Mrs. Chump was addressed. "Pole," she said, fanning her cheek with vehement languor, "don't ask me! my heart's gone to the young fella."
In pursuance of a determination to which the ladies of Brookfield had come, Adela, following her sprightly fancy, now gave the lead in affability toward Mrs. Chump.
"Has the conqueror run away with it to bury it?" she laughed.
"Och! won't he know what it is to be a widde!" cried Mrs. Chump. "A widde's heart takes aim and flies straight as a bullet; and the hearts o' you garls, they're like whiffs o' tobacca, curlin' and wrigglin' and not knowin' where they're goin'. Marry 'em, Pole! marry 'em!" Mrs. Chump gesticulated, with two dangling hands. "They're nice garls; but, lord! they naver see a man, and they're stuputly contented, and want to remain garls; and, don't ye see, it was naver meant to be? Says I to Mr. Wilfrud (and he agreed with me), ye might say, nice sour grapes, as well as nice garls, if the creatures think o' stoppin' where they are, and what they are. It's horrud; and, upon my honour, my heart aches for 'm!"

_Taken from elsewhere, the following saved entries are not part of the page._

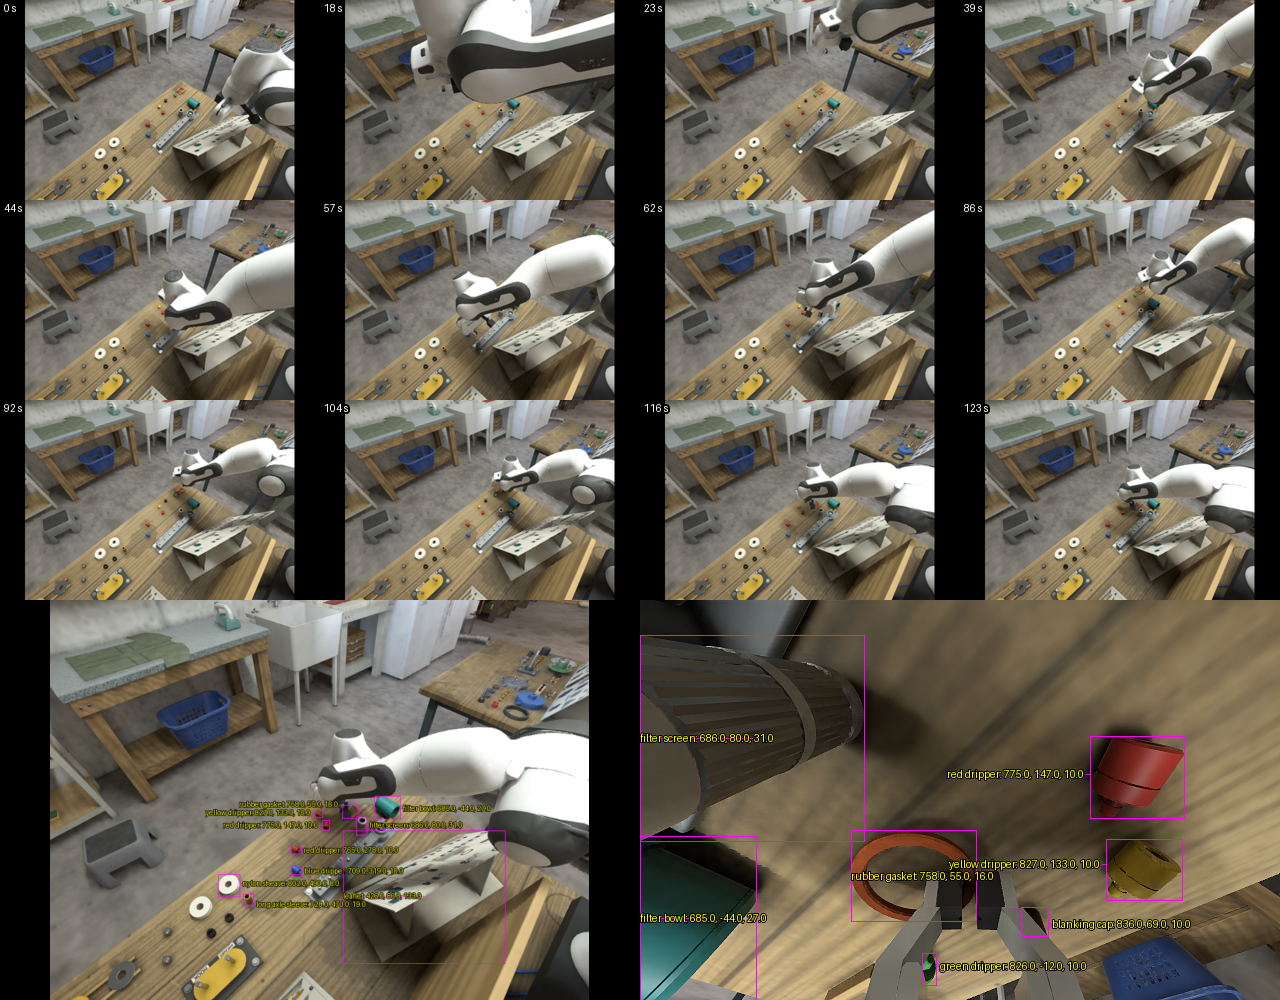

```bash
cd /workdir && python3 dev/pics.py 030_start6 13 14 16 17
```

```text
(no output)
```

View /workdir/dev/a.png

Mr. Pole threw an uneasy side-glance of inquisition at his daughters, to mark how they bore this unaccustomed language, and haply intercede between the unworthy woman and their judgement of her. But the ladies merely smiled. Placidly triumphant in its endurance, the smile said: "We decline even to feel such a martyrdom as this."
"Well, you know, Martha; I," he said, "I--no father could wish--eh? if you could manage to persuade them not to be so fond of me. They must think of their future, of course. They won't always have a home--a father, a father, I mean. God grant they may never want!--eh? the dinner; boh! let's in to dinner. Ma'am!"
He bowed an arm to Mrs. Chump, who took it, with a scared look at him: "Why, if ye haven't got a tear in your eye, Pole?"